If you are interested in doing some "sciencey" type astronomical observations then be sure to attend the upcoming Society for Astronomical Sciences (SAS) symposium in Ontario, CA, on May 30 - June 1. I have been to this symposium several times in the past and always find it very interesting. Serious amateurs report their own journey into spectroscopy, interferometry, exoplanets and light curves for variable stars and discuss collaborations with the professional astronomers. The symposium is very low cost in comparison to other professional conferences and you can check out the details at: www.socastrosci.org and you can meet up again with former OCA Secretary, Bob Buchheim, who is an author and leading SAS organizer.
Also if you want to take in some dark skies and still be quite close to the creature comforts found close by, then check out the upcoming Star Party in Julian, CA. on June 8. We have always enjoyed being in the old mining town of Julian and enjoyed the dark skies and friendly atmosphere, but unfortunately can't attend this year. Check our the details in the flyer posted below or check in with Julian Astronomer Doug and Associates at Curiosity Peak Observatory in Julian. Thanks for keeping us upto date, Doug!
|Star Party in Julian, CA (Source: Julian Dark Sky Network)|
Now back to the indoors activities. First up is the UCI Physics Colloquium where Professor Jedidah Isler, Dartmouth College, spoke on "Using High-Cadence, Multiwavelength Observations to Understand the Disk-Jet Connection in Blazars."
|Professor Jedidah Isler, Dartmouth College, leads UCI Colloquium on Blazars (Source: Palmia Observatory)|
So what is a Blazar? To me, a blazar is really just the same thing that we used to call quasars, but that the jet is almost aligned with our line of sight so its luminosity is very bright. In fact for jets, with material being ejected at almost the speed of light, and the jet aimed to within just a few degrees of our line of sight, the luminosity of the jet as observed here can be hundreds of times brighter because of he effects of relativistic effects. In the slide below you can see the conceptual structure of a blazar as a central black hole being fed material from an accretion disk and the energy of all of this infalling material results in powerful jets being produced and ejected perpendicular to the accretion disk. The infalling material approaches the speed of light and gigantic amounts of energy can be released. As radiation from the jets passes through clouds of gas in orbit around the black hole, there are regions of narrow line radio emission and broad line regions of radio emission.

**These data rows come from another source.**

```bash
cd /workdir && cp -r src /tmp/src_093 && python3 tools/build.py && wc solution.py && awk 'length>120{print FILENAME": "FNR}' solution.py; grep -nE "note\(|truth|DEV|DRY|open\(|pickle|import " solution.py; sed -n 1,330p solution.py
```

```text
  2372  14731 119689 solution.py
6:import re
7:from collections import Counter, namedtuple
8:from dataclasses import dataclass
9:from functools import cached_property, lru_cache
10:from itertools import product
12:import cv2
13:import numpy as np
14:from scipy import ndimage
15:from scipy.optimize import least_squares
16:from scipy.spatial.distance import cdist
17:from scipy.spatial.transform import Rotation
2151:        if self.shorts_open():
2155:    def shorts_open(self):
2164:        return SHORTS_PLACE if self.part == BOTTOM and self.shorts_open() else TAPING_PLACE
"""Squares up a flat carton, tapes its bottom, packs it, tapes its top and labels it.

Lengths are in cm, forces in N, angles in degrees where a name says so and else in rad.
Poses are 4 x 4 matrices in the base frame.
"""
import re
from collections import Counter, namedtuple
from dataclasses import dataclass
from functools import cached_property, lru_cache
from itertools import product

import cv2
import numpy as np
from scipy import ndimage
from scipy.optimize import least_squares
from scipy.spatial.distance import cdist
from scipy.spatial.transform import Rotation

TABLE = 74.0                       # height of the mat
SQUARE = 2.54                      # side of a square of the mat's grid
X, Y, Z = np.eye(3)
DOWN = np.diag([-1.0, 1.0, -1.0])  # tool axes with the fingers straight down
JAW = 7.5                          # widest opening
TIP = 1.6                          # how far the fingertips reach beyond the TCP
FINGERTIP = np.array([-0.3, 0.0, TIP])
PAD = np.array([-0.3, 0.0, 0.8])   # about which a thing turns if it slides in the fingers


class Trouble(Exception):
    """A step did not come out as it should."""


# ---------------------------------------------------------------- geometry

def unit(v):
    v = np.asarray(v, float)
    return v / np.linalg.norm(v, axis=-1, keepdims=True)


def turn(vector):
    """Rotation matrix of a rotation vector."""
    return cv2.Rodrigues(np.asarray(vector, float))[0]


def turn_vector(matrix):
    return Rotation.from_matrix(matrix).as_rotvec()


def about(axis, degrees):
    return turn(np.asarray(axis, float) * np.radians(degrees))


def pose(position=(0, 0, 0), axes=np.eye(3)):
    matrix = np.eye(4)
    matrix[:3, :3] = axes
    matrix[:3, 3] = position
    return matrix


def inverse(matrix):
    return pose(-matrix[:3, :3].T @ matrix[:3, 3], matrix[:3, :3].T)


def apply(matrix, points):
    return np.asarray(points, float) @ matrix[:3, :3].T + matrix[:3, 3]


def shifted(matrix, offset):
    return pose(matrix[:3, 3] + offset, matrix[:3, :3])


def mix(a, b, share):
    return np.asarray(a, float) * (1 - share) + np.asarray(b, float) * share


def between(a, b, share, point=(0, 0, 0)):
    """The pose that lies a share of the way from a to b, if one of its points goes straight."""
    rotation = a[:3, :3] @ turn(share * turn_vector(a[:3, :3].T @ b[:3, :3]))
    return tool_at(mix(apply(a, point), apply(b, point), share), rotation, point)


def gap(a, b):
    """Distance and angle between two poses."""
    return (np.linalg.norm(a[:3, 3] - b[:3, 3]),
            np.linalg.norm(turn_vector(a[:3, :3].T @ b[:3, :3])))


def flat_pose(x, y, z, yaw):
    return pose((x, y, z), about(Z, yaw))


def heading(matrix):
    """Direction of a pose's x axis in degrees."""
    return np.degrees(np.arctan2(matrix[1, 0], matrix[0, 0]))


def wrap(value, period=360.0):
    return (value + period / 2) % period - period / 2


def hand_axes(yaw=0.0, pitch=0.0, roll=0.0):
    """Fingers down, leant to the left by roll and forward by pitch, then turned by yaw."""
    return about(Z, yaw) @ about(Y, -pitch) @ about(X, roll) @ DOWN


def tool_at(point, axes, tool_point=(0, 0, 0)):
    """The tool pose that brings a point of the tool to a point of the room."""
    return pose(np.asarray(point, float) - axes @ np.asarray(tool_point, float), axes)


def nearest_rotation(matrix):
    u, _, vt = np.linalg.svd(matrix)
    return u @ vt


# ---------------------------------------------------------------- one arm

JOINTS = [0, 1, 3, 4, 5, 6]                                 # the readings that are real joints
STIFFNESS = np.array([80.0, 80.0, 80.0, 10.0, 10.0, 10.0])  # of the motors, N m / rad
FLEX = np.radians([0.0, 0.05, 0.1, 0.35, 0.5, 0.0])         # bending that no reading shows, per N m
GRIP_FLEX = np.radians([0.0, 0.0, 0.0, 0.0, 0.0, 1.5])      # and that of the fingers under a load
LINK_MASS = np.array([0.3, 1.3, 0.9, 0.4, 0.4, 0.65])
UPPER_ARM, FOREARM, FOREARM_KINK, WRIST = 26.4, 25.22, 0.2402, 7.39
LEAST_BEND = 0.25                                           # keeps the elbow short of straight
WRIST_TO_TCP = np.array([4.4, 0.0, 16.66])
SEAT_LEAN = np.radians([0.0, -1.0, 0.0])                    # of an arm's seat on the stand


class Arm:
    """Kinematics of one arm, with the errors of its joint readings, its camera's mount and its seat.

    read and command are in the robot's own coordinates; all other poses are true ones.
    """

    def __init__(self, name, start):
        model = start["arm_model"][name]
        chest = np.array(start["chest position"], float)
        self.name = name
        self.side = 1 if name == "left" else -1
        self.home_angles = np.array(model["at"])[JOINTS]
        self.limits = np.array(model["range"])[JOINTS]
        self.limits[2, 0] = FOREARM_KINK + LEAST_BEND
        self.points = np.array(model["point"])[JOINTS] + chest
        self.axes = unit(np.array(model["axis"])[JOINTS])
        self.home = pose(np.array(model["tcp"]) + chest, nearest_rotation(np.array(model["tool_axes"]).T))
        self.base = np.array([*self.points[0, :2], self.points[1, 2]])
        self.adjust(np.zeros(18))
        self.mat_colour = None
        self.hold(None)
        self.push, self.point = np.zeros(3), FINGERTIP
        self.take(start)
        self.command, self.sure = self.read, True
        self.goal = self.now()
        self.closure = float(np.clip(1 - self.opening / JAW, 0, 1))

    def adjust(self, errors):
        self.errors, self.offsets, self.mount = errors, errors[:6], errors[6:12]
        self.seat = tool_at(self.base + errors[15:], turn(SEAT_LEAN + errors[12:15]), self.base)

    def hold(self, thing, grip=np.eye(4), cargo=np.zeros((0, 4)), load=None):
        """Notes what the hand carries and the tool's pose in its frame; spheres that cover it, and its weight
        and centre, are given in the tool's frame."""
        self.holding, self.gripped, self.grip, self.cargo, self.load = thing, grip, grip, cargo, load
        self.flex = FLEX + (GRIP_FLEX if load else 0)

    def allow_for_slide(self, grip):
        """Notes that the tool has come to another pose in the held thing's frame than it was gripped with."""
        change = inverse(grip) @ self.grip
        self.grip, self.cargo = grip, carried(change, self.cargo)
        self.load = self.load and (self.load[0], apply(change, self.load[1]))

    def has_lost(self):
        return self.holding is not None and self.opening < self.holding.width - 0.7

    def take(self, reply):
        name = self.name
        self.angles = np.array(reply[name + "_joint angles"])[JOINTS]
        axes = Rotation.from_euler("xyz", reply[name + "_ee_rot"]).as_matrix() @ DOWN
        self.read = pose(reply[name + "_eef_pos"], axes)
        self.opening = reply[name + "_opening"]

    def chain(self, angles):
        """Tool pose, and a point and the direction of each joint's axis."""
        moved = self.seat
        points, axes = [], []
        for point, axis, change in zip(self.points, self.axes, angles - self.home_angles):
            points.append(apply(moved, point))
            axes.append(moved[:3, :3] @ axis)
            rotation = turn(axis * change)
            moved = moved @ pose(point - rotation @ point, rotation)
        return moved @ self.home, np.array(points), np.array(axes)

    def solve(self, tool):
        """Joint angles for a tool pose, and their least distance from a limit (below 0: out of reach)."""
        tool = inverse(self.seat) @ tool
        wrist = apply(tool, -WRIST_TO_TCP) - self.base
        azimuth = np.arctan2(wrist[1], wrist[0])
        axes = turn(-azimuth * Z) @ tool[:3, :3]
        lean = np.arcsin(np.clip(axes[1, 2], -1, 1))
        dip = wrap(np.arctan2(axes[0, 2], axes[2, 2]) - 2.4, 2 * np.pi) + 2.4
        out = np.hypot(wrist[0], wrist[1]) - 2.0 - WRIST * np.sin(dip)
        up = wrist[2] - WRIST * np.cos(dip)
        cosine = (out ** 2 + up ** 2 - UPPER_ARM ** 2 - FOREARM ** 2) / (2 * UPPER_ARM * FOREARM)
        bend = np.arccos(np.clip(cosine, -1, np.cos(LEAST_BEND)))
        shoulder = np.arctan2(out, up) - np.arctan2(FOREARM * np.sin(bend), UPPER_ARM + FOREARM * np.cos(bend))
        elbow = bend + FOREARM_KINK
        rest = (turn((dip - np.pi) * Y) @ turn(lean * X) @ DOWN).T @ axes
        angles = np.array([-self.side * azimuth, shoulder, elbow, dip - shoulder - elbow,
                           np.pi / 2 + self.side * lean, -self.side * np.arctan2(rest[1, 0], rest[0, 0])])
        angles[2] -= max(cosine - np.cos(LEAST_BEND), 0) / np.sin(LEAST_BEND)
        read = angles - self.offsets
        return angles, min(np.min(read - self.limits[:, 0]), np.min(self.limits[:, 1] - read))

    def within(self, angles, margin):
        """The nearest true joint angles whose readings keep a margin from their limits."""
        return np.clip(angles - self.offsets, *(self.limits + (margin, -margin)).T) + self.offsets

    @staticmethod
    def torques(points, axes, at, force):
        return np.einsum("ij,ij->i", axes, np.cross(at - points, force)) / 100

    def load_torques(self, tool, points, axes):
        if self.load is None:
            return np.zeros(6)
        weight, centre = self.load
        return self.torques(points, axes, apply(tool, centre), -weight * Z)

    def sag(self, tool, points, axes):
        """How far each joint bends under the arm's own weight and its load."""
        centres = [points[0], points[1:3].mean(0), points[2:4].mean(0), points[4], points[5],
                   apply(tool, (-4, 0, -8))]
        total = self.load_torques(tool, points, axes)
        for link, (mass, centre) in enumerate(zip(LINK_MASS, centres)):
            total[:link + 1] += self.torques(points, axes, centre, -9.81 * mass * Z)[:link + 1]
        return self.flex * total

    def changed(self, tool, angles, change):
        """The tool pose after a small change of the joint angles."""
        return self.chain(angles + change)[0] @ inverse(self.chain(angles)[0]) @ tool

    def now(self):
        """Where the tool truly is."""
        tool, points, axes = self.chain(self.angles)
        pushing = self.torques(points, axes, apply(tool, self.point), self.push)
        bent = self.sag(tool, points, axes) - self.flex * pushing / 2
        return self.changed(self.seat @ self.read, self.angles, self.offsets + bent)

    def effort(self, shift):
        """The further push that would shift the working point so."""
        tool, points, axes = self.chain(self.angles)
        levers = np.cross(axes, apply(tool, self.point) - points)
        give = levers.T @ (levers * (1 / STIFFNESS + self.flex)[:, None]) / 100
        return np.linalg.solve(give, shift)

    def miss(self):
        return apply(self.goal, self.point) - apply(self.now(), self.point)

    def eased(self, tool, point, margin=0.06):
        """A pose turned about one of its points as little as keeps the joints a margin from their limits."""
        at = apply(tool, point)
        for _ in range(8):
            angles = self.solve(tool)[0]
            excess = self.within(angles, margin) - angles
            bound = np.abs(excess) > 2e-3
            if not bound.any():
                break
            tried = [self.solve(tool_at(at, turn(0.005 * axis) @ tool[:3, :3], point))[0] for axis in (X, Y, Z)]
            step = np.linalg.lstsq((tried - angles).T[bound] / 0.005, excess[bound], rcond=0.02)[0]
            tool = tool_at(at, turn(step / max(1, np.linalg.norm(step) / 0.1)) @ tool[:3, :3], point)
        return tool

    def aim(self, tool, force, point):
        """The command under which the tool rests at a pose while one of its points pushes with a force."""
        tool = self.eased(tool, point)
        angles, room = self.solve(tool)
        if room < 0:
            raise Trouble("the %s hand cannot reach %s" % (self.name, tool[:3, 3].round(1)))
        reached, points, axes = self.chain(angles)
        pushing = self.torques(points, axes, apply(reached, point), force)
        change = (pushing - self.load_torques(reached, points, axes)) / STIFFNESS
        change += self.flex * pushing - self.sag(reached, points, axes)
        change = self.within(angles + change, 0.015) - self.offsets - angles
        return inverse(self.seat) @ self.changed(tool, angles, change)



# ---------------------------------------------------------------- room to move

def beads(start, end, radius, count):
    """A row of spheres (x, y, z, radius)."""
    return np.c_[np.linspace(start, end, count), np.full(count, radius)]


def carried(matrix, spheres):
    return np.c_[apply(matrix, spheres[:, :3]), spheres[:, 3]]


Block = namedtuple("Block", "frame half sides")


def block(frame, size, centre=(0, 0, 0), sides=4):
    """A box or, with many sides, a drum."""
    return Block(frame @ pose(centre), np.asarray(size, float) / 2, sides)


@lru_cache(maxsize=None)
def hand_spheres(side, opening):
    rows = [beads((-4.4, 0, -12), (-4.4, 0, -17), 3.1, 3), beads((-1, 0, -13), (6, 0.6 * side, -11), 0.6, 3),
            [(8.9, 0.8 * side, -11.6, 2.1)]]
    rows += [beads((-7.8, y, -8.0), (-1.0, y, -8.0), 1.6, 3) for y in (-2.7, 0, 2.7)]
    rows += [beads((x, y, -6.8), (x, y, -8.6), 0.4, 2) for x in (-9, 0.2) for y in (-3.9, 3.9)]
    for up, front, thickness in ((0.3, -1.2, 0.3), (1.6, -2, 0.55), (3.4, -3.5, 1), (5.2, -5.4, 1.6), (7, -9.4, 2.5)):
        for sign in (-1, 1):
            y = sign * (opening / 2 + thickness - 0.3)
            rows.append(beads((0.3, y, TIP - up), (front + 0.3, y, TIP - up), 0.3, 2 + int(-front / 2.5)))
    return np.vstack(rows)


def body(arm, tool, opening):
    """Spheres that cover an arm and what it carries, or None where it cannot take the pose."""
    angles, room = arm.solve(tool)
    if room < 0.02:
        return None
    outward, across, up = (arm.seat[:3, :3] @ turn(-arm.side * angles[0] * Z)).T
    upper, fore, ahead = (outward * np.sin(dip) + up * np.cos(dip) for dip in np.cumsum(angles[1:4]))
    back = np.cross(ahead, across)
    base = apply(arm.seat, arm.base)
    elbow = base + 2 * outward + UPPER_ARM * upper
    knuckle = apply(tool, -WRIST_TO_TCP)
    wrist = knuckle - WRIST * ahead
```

|Professor Isler explains the current understanding and structure of blazars (Source: Palmia Observatory)|
There are many different regions around the central black hole and they each emit radiation that covers a very wide frequency range. One of the interesting findings is that the luminosity varies and is correlated over the wide frequency range. The bumps and peaks in the frequency spectrum tell us much about what is going on in the various regions of the blazar. For instance, we don't see much of a black body or thermal spectrum so it seems that most of the astrophysical processes going on there are mostly non-thermal, such as synchrotron emission.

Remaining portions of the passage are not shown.